A correction to this paper has been published and can be accessed via a link at the top of the paper.

Objective To identify rare causal variants underlying known loci that segregate with late‐onset Alzheimer's disease (LOAD) in multiplex families. Methods We analyzed whole genome sequences (WGS) from 351 members of 67 Caribbean Hispanic (CH) families from Dominican Republic and New York multiply affected by LOAD. Members of 67 CH and additional 47 Caucasian families underwent WGS as a part of the Alzheimer's Disease Sequencing Project (ADSP). All members of 67 CH families, an additional 48 CH families and an independent CH case‐control cohort were subsequently genotyped for validation. Patients met criteria for LOAD, and controls were determined to be dementia free. We investigated rare variants segregating within families and gene‐based associations with disease within LOAD GWAS loci. Results A variant in AKAP9, p.R434W, segregated significantly with LOAD in two large families (OR = 5.77, 95% CI: 1.07–30.9, P = 0.041).
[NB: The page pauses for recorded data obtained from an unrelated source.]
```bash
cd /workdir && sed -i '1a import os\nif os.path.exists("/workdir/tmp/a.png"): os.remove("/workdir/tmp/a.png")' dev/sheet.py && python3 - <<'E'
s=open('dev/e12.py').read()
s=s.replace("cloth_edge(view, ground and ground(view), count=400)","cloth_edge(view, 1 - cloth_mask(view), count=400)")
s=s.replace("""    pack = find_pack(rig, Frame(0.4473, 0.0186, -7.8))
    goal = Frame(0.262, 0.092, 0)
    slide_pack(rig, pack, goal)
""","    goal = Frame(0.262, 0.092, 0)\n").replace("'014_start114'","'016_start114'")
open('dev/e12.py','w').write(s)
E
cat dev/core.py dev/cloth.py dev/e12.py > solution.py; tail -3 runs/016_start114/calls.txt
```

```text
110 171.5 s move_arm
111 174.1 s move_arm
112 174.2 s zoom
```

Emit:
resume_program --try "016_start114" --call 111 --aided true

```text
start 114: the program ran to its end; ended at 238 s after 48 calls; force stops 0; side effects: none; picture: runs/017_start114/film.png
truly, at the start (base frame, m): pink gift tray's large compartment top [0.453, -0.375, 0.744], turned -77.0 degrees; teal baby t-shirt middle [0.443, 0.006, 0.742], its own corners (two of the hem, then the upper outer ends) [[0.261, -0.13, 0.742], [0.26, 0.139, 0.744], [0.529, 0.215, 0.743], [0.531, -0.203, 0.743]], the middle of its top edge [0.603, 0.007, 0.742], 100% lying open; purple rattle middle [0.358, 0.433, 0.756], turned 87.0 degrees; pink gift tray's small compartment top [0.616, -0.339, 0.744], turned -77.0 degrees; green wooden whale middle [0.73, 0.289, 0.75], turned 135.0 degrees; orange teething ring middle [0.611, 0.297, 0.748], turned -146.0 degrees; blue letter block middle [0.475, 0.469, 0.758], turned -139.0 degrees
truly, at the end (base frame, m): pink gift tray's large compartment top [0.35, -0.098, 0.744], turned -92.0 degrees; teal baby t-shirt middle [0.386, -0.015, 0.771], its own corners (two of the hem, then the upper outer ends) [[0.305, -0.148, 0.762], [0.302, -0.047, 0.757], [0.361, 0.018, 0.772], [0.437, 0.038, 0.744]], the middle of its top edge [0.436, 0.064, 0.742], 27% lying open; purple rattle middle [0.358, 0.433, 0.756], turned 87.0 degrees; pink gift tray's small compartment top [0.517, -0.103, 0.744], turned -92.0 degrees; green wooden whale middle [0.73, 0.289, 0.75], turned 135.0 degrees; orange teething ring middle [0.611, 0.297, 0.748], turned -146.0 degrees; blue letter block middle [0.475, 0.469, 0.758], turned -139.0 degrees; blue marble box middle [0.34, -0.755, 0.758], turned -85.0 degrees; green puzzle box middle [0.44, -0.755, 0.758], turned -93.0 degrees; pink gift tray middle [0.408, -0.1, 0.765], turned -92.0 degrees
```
In addition, missense mutations in MYRF and ASRGL1 under previously reported linkage peaks at 7q14.3 and 11q12.3 segregated completely in one family and in follow‐up genotyping both were nominally significant (P < 0.05). We also identified rare variants in a number of genes associated with LOAD in prior genome wide association studies, including CR1 (P = 0.049), BIN1 (P = 0.0098) and SLC24A4 (P = 0.040). Conclusions and Relevance Rare variants in multiple genes influence the risk of LOAD disease in multiplex families. These results suggest that rare variants may underlie loci identified in genome wide association studies.